(ATR) Pierre Beckers says ongoing talks with LA 2028 organizers can help eliminate the costly mistakes made in the organization of past Olympics.
The chair of the IOC’s coordination commission for Paris 2024 revealed to reporters in PyeongChang that the first official joint meeting with Los Angeles 2028 leaders will take place in the spring. His IOC counterpart Patrick Baumann, who is overseeing the U.S. city’s Games preparations, and Olympic Games executive director Christophe Dubi will be among others participating. The date is not yet confirmed.
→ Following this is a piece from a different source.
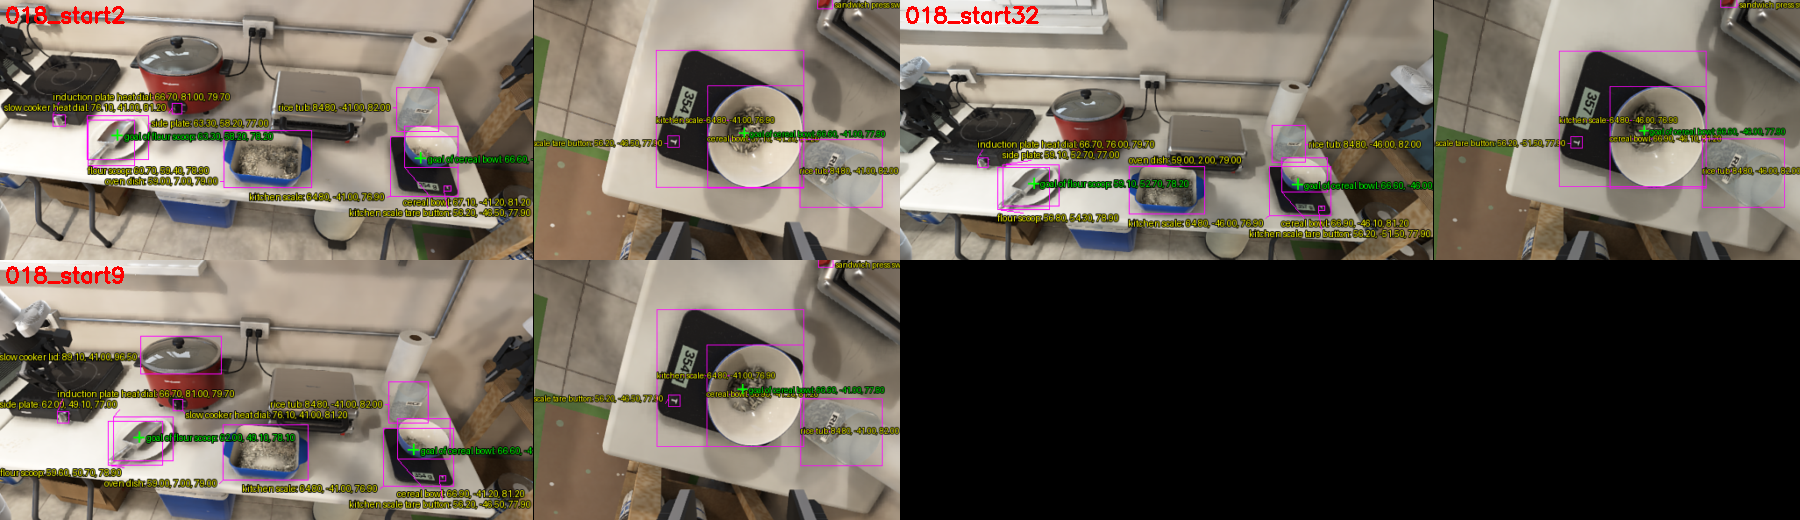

"We really want to explore concretely what we can do together. I think it will be important not only as a public relations signal but really as a way to show that the Olympic Movement can get together to be more efficient and do more things at the same cost and to reduce costs where possible," Beckers told Around the Rings editor Ed Hula in PyeongChang.
Beckers said it would be the first of many such summits between leaders of the Olympic host cities.
"I think it will be fantastic because, let’s be honest, in the past and until today organising committees have a strong interest to spend a day or half a day with other organising cities but usually it stops there.
"One of my surprises in the past has been to see how many mistakes are sometimes being repeated in spite of the examples that everybody has in front of them. Four years later it seems like the next organizing committee faces the same issues with transport, with media, with construction of the Olympic Village, on the social front… I think that is just such as waste of efficiency.
"I hope that with Los Angeles we can do things... and if it succeeds it can be repeated in the future," he added.
The president of the Belgian NOC, appointed as 2024 coordination commission chair in October, will draw on his experience of working for two other IOC commissions – he chairs the audit committee and is a member of the finance commission.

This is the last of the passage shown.